Он вошел. Дом был живой, полный тепла, дыхания, словно обитатели его где-то рядом. В огороде или в палисаднике, сейчас вернутся, наполнят жилище хлопотами, разговорами.

На столе — тарелка с остатками еды. Ложки. Хлебница с хлебом. Трапеза, неостывшая, звала к себе, ждала хозяев. И он осторожно обогнул стулья, боясь их сдвинуть, чтоб не разрушать остановившееся мгновение, которое с приходом хозяев оживет, вольется в движение времени.

В печке с потертой побелкой, с синеньким, намалеванным поверху орнаментом стояли чугунки, пахло дымком, томленой едой. Прислоненная к печке, на земле сидела большая кукла.

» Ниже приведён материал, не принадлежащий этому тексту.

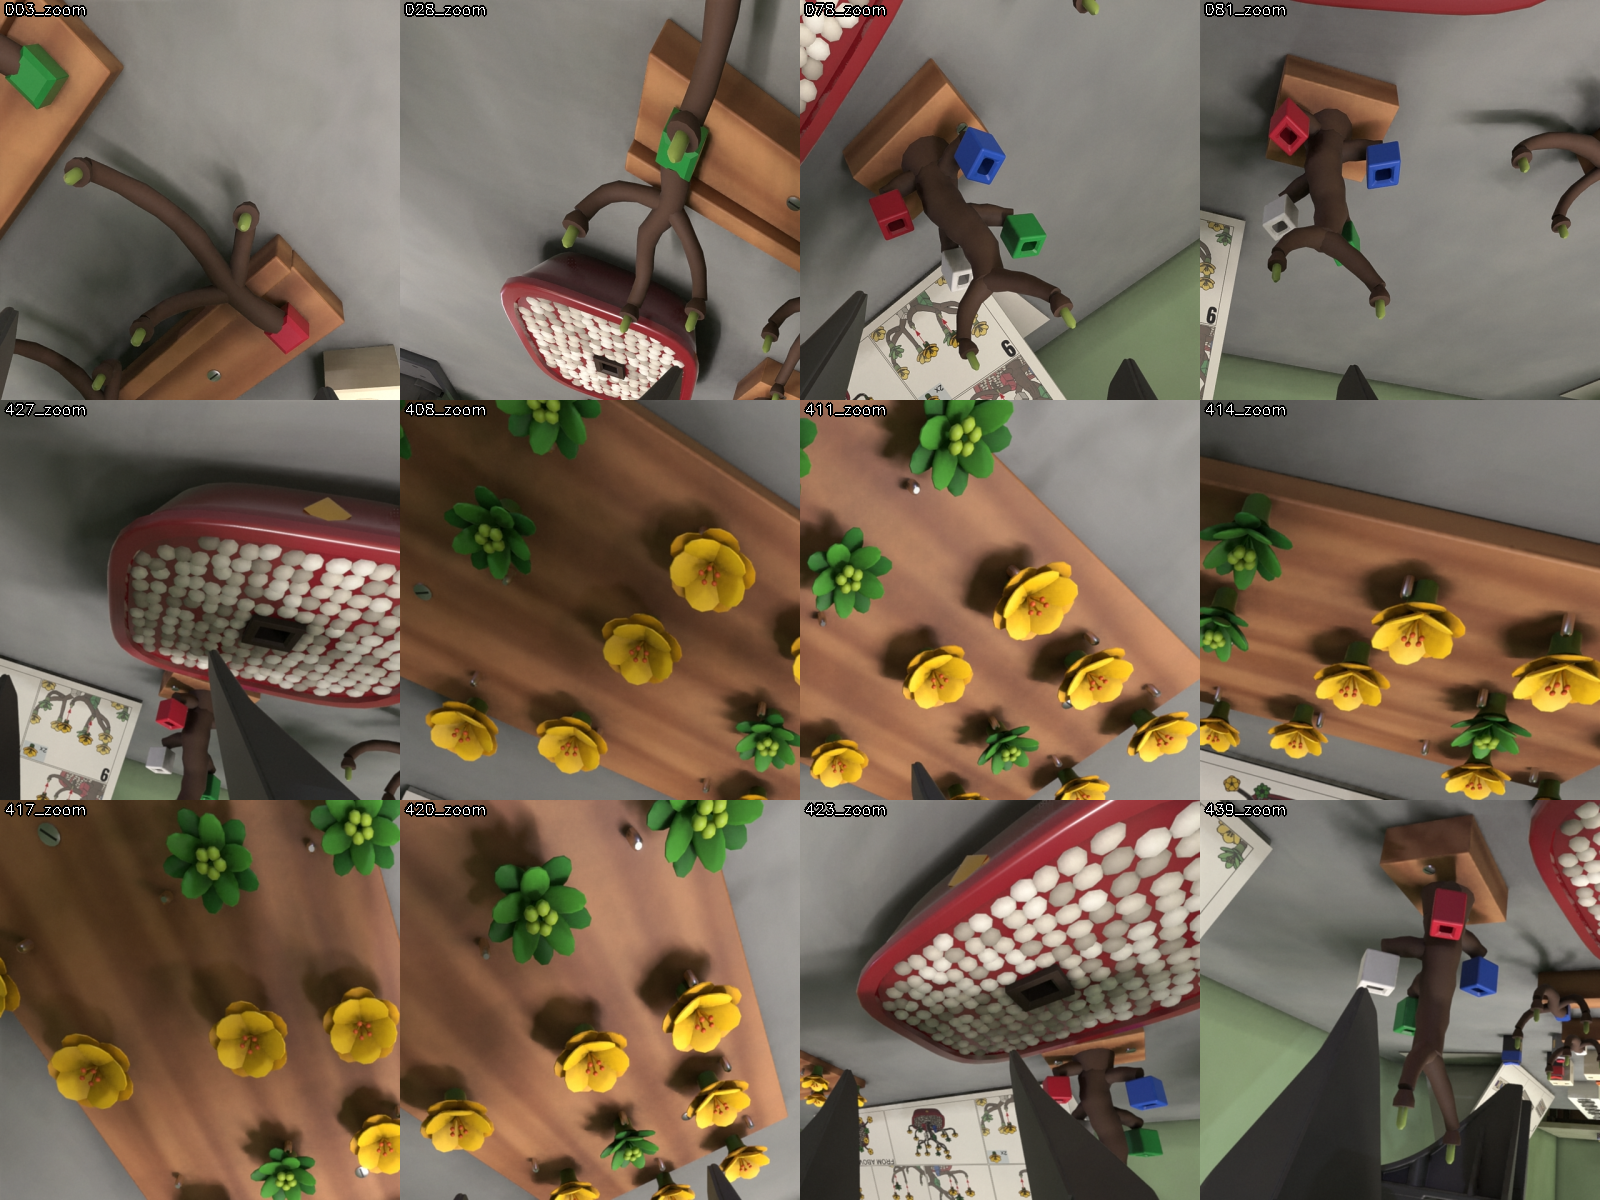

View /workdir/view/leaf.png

А в углу, накрытый салфеточками, продолжал работать телевизор. Звук был выключен, но экран горел. Какой-то певец беззвучно раскрывал рот, вздымал грудь, протягивал вперед руку, помогая излетавшим звукам. Фотиеву неизвестно зачем захотелось услышать слова. Он усилил громкость.

Друг, нам все по плечу!
Если я захочу.
Если ты захочешь, друг!
В десять рук!
В сотни рук!
И в работе, и в любви!
Я и ты! Я и ты!

Он смотрел на певца. Тот в своей студии еще не ведал о случившемся, пел свою целлулоидную песенку. А оно, случившееся, уже присутствовало в хате. Проносилось смертоносными вихрями над покинутой трапезой, над стеганым смятым одеялом. Пронзало коврик на стене, картинку с изображением кота, бумажную иконку на божнице. И его, Фотиева, стоящего среди разоренного жилища. И он, Фотиев, с этой минуты должен действовать в новом, жестоко изменившемся мире.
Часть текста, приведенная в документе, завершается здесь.